Unable to Sway You, Father

Pounding my fists
on your fat chest
the hollow rhythmic   thump
of my anger erupting from the empty
surprise of your mouth,

you, not even rocking
back on your work boot heels,
your very body a fortress
mocking my outburst

my sixteen year old anger
just a fourth daughter’s frustrations
neither my flailing poems
nor drumming knuckles
made any sense to you
who could not know my   outrage

with these siblings
narrow as the wooden slats
that half-blocked the hot air vents,
in that mountain house
you so carefully built,
a home we so recklessly split,
easily as kindling.

Questions and Answers

What inspired “Unable to Sway You, Father”?

“Unable to Sway You, Father” is an actual reporting of a day I lost my temper/self control, with a close verse on its significance. I was the teen pounding on my Father’s chest; he weighed double what I did. My father had stepped between myself and my 7 years younger, spoiled and only brother. The last verse—with decades of living later—came to me with the realization that stormy sibling arguments can tear a family apart.

What poetic techniques did you use in “Unable to Sway You, Father”?

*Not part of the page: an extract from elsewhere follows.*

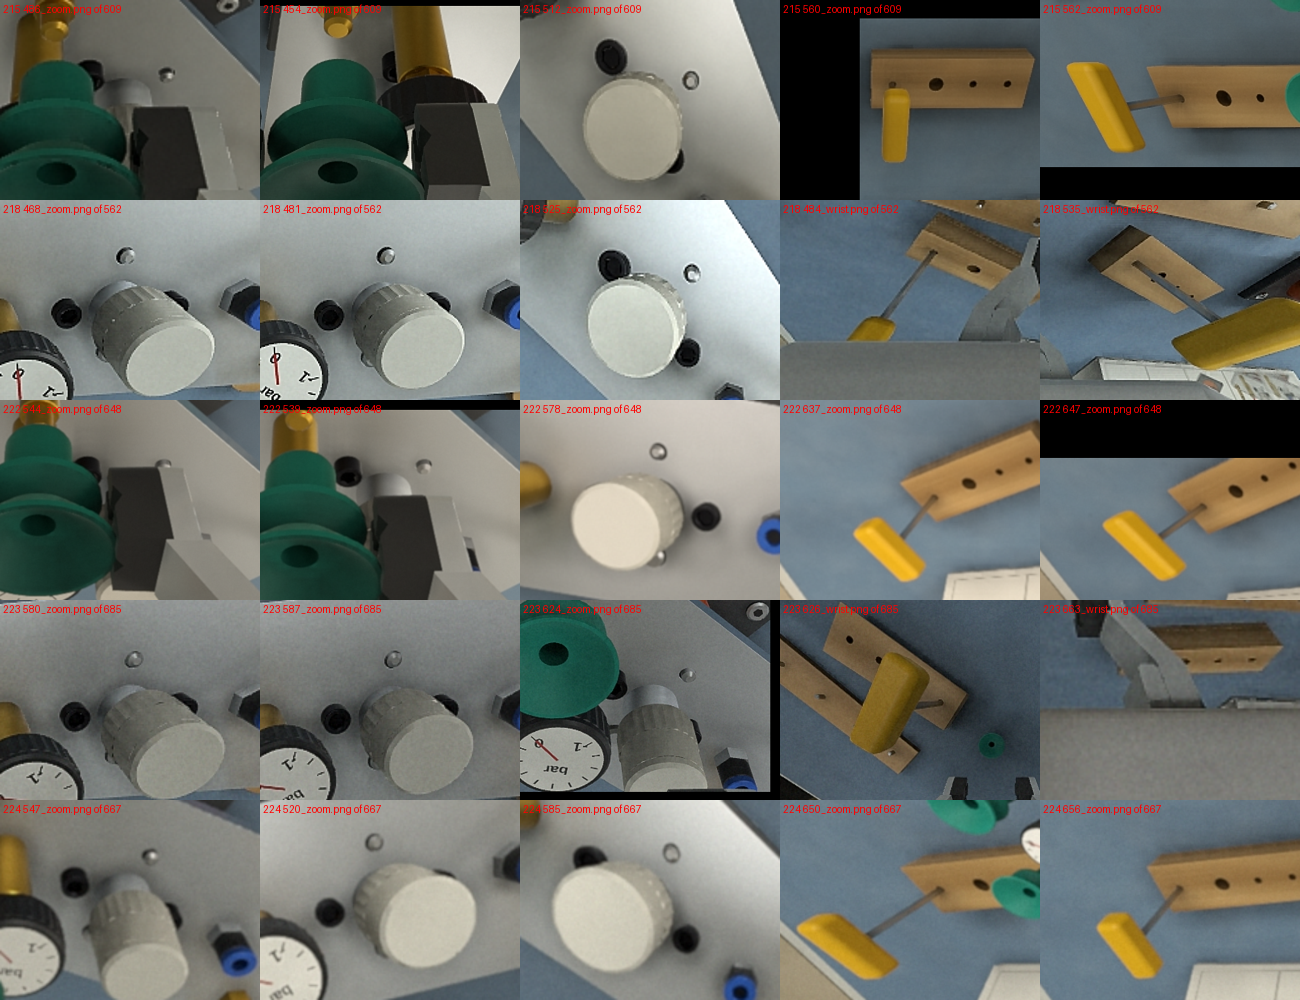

It is not easy to dissect one’s own poems. My best work comes when I imagine myself in a dramatic moment: fight, kiss, ‘A’ grade or dying dog. I try to hear the sounds, smell the scents, taste the food or the air, feel the textures, see everything: either a sharp focus or fuzzy as needed. I experience everything—a full sensory video—as well as let my disorganized memories spit up whatever phrases or words to which it immediately connects. I avoid literal logic. I certainly cannot plan my metaphors! Often, it is my first and last lines that need cutting, so I can happily find the heart of that poem, mainly the way it arrived in my notebook.